The day’s real gift came late. Back at the apartment, while the girls disappeared into the courtyard with Bubbles and his family, Marina and her son Davit invited us to tour the family’s wine cellar and chacha store, and we could not possibly say no. Davit, who had pretty good English, walked us through the whole operation: the rows of glass jugs where the wine ferments in a modern spin on the centuries-old Georgian style, the casks holding the chacha, and the full annual cycle of making and distilling that the family runs every fall. Then, just before ten at night, we tried to bid them good night, eager to hit the hay after a long day of city-tiring. Instead, they sat us down to drink that wine, eat a giant bowl of fresh cherries with chocolate on the side, and talk.

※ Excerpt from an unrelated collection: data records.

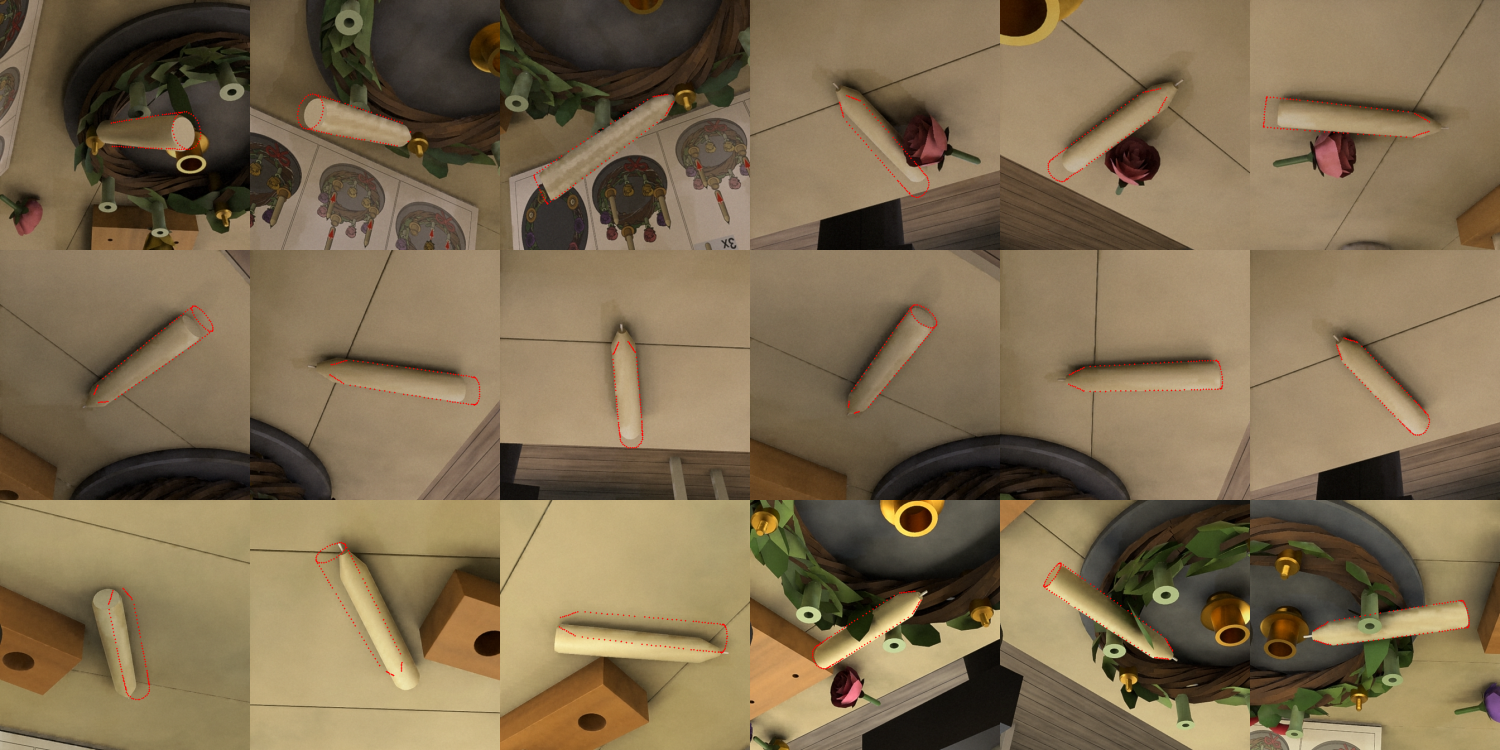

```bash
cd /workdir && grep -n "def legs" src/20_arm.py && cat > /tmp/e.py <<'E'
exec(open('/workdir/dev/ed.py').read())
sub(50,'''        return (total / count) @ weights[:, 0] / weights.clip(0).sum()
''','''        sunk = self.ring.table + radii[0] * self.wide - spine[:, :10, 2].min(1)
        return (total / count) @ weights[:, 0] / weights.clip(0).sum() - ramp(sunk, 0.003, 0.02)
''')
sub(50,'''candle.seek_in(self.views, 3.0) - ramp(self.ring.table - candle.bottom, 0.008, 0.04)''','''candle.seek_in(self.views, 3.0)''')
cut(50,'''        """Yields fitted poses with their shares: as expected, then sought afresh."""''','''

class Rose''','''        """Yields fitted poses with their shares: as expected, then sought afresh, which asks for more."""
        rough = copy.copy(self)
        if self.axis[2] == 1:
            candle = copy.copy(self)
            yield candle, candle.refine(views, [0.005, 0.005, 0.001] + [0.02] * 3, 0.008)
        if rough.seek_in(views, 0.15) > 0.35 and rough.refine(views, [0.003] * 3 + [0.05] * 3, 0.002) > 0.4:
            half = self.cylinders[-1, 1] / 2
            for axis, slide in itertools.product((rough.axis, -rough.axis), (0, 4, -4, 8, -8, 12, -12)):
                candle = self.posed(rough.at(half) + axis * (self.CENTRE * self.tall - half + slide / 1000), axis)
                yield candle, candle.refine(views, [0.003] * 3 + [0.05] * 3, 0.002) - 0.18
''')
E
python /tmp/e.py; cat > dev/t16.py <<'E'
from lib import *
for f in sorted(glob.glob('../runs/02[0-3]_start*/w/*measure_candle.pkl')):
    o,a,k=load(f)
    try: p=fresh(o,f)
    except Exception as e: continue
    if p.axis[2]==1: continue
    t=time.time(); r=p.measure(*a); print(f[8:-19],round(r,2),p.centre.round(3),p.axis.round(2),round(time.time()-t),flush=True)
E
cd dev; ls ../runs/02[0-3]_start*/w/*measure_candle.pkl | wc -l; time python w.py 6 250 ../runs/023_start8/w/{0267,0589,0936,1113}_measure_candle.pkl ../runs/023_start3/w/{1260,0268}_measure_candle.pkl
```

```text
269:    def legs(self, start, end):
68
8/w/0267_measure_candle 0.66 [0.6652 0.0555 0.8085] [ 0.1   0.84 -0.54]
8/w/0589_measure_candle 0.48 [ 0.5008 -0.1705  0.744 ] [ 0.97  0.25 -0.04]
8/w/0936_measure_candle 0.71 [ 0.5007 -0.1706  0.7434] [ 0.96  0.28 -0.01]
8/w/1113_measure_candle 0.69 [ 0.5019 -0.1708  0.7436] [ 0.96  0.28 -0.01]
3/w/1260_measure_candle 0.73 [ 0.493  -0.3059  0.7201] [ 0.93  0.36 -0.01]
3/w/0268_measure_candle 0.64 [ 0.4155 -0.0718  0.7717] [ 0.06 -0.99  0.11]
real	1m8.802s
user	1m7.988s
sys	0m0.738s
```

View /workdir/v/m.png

The conversation went everywhere, in the way the best ones do, somebody refilling a glass and pulling a new thread every time it seemed about to wind down. Through deep language barriers, we managed a broad range of topics. The benefits of raising kids who travel. What it actually feels like to be Georgian right now, in a country that remains roughly twenty percent occupied, with the regions of South Ossetia and Abkhazia carved out of Georgian territory and held by their grumpy Russian neighbor to the north, whose intentions are anyone’s guess. There is no softening it: Russia is the aggressor in that story, and sitting in a Georgian family’s Italian courtyard drinking wine they made with their neighbors, the occupation stops being an abstraction on a map and becomes a thing pressing on real people’s lives. We talked about the strange luxury of being from a country whose nearest geographic threat is an ill-tempered Canadian goose, and about the small, daily acts of resilience this family folds into ordinary life without ever calling them that. We did not get to bed until well after midnight. Not ideal, and entirely worth it.

That is what Kutaisi gave us. Not just the kebabs and the cathedrals and the Soviet mosaics, though those were all wonderful, but a courtyard where neighbors are family. A family who shares no language with us still managed, over homemade wine and a bowl of cherries, to tell us almost everything about what it means to love a small country with a difficult neighbor. 

We came for two days of sightseeing. We left having been, however briefly, folded in.  The hugs from Marina when we left were the cherry on top.